SG Mortgage Rates Drop: Fixed vs SORA? Your Best Move Now

Is your HDB or condo loan eating up your salary? You are not alone. But what if you could lower your monthly payments? Interest rates in Singapore are changing fast. HardwareZone users are buzzing about the best deals. Many homeowners feel stuck with their current rates. They worry about making the wrong choice. This guide breaks down the latest trends. It gives you clear steps to save money on your mortgage.

Market Rates Are Falling

The mortgage market is shifting. Banks are now offering much lower rates. This is great news for Singaporean homeowners. Understanding these new rates is the first step. It helps you decide on your next move. Smart decisions now can save you thousands of dollars over your loan period.

  • Fixed rates are now below the CPF OA rate

Many banks now offer fixed rates below 2%. This is lower than the 2.5% interest your CPF Ordinary Account earns. This makes fixed-rate packages very attractive for risk-averse owners. You get stability and a good rate.

That person is getting 2.5% interest on a CPF Ordinary Account, so it works well enough.

  • SORA floating rates remain very low

Floating rates based on SORA are also low. The 1-month SORA is around 1.31%, while the 3-month is 1.53%. With the bank’s spread added, the total rate is still very competitive.
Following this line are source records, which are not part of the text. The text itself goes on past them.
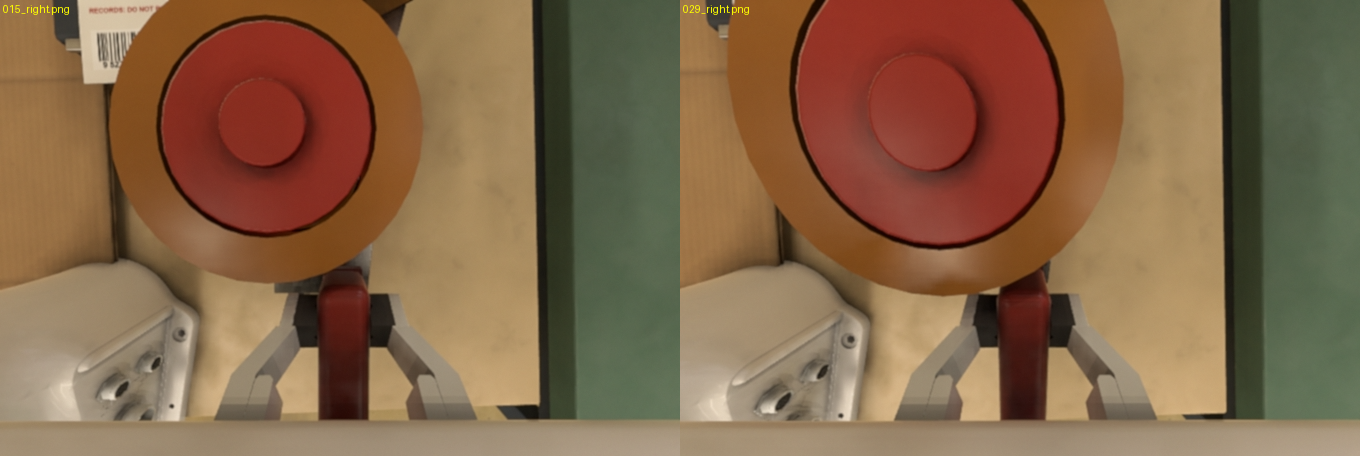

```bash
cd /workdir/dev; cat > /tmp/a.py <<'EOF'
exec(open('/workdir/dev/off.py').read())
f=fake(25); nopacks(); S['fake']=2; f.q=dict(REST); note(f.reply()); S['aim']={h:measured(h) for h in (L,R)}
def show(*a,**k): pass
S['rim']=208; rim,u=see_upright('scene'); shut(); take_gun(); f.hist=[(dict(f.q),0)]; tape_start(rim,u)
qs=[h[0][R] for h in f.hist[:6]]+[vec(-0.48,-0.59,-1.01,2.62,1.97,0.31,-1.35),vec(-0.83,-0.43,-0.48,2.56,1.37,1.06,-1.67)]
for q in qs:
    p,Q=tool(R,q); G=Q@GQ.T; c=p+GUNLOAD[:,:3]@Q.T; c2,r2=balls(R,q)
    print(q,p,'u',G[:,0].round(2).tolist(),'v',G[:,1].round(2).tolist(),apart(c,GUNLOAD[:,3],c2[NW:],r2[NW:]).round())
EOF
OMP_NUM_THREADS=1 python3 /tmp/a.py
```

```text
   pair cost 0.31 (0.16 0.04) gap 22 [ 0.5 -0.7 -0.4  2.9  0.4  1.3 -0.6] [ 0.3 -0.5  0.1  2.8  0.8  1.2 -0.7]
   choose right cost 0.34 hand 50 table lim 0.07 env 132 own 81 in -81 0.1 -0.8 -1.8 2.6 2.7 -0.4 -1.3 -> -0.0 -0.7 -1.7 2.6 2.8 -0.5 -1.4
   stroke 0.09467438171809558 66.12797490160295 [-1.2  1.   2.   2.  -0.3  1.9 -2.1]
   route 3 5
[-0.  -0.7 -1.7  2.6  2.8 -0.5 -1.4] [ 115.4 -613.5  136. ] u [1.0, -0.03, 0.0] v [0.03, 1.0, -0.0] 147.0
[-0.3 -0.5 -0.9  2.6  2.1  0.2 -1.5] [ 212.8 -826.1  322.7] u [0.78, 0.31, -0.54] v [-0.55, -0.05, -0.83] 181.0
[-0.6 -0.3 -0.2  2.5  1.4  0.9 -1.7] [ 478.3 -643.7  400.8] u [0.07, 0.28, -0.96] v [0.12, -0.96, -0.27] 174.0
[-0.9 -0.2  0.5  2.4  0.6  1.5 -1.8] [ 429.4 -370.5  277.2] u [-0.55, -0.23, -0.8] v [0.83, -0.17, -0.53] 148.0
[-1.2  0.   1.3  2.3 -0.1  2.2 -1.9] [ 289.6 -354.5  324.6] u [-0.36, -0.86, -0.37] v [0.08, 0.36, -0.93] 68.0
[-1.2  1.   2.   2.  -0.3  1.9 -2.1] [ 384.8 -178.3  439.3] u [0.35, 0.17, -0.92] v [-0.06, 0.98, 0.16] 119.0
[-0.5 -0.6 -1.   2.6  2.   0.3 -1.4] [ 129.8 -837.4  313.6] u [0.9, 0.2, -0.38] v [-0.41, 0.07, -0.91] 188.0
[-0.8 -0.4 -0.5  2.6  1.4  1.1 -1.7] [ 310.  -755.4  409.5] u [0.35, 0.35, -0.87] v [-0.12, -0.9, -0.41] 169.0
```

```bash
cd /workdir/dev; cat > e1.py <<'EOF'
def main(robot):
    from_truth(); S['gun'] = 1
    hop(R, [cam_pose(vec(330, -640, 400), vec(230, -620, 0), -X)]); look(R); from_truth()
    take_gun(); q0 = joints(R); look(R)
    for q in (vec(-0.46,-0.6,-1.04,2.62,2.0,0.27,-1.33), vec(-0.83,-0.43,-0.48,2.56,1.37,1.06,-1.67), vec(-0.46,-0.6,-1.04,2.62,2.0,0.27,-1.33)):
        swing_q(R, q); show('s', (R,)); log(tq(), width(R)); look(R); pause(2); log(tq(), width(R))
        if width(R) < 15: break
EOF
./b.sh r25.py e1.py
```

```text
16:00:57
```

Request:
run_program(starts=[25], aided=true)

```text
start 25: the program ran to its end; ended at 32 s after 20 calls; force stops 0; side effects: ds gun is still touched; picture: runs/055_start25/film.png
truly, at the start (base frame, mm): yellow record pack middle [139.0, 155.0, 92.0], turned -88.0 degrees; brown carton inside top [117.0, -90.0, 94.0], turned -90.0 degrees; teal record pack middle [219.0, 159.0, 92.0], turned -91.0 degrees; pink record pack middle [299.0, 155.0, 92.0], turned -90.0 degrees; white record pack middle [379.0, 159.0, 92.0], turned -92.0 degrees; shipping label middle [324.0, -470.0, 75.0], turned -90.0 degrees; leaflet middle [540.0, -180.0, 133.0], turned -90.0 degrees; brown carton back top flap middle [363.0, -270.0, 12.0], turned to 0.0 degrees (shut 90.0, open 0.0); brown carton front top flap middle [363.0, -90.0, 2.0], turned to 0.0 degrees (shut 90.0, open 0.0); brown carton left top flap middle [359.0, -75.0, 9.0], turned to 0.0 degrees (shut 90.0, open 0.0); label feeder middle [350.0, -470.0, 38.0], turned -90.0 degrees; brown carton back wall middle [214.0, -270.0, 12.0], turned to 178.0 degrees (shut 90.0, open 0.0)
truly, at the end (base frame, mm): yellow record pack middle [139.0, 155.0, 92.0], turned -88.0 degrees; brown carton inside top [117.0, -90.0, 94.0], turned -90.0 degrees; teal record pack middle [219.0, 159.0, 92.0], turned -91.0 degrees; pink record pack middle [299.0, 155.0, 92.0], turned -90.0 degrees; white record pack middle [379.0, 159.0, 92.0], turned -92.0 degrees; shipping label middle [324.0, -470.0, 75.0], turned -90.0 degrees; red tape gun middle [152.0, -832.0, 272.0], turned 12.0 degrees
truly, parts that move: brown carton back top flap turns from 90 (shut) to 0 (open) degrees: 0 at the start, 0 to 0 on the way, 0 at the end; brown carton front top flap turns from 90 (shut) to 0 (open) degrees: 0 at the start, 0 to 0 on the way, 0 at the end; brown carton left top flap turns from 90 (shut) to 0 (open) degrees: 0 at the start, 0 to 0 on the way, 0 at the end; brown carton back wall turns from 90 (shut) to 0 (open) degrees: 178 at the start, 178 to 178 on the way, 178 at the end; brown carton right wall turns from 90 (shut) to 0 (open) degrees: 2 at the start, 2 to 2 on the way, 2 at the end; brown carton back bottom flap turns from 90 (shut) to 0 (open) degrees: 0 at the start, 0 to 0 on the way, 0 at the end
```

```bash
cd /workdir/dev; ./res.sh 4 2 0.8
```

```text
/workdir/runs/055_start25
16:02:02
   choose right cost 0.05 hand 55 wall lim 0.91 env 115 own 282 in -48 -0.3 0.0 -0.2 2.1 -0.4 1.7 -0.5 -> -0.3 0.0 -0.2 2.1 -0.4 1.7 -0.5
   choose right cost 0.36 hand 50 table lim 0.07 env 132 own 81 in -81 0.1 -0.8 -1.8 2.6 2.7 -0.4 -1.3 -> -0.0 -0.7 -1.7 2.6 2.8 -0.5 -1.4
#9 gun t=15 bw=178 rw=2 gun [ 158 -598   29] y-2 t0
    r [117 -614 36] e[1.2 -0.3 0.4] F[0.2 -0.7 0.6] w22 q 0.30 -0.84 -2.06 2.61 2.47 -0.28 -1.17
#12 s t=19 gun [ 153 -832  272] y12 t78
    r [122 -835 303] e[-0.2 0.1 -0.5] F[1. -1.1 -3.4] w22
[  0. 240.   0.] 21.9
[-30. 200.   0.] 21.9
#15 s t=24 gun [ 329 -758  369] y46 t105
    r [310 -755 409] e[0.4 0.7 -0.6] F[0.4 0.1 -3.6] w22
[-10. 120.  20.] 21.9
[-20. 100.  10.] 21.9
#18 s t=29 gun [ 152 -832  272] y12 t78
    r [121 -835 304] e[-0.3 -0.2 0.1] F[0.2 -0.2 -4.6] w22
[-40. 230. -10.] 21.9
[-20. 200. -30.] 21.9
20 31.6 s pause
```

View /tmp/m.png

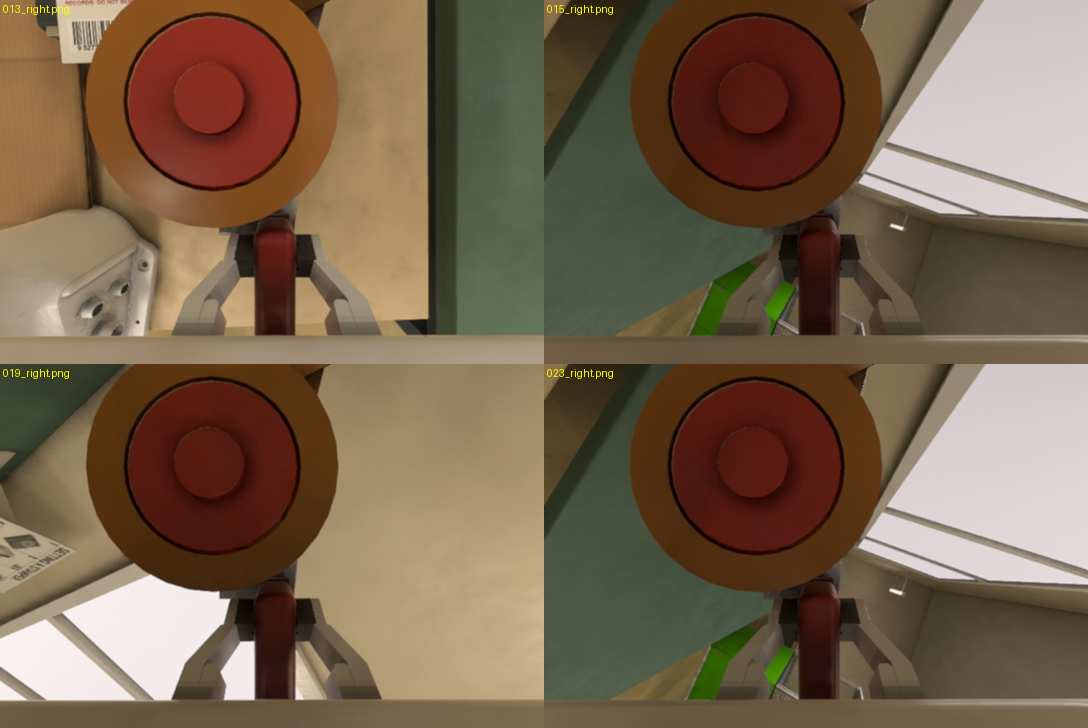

This is for those who think rates will stay low.

Generally sora package is 1m/3m sora + 0.3%~0.5% (Depending on your loan amount).

  • Banks expect rates to drop further

Some banks are offering 3-year fixed rates as low as 1.65% for large loans. This signals that they are confident rates will continue to fall. Locking in a good rate now could be a very smart move.

Got one bank offering 1.65% fixed for 3 years already.. Which means bank are confident that rates will be coming down.

The Homeowner’s Dilemma

Lower rates are exciting. But choosing the right package can be stressful. Homeowners face several key challenges. You need to weigh stability against potential savings. Understanding the risks is crucial. Making an informed choice prevents future regret and financial stress.

  • Fear of choosing the wrong package

The biggest worry is picking a floating rate, only for it to shoot up. A fixed rate provides peace of mind. But you might miss out if rates fall further. It feels like a gamble on the future economy.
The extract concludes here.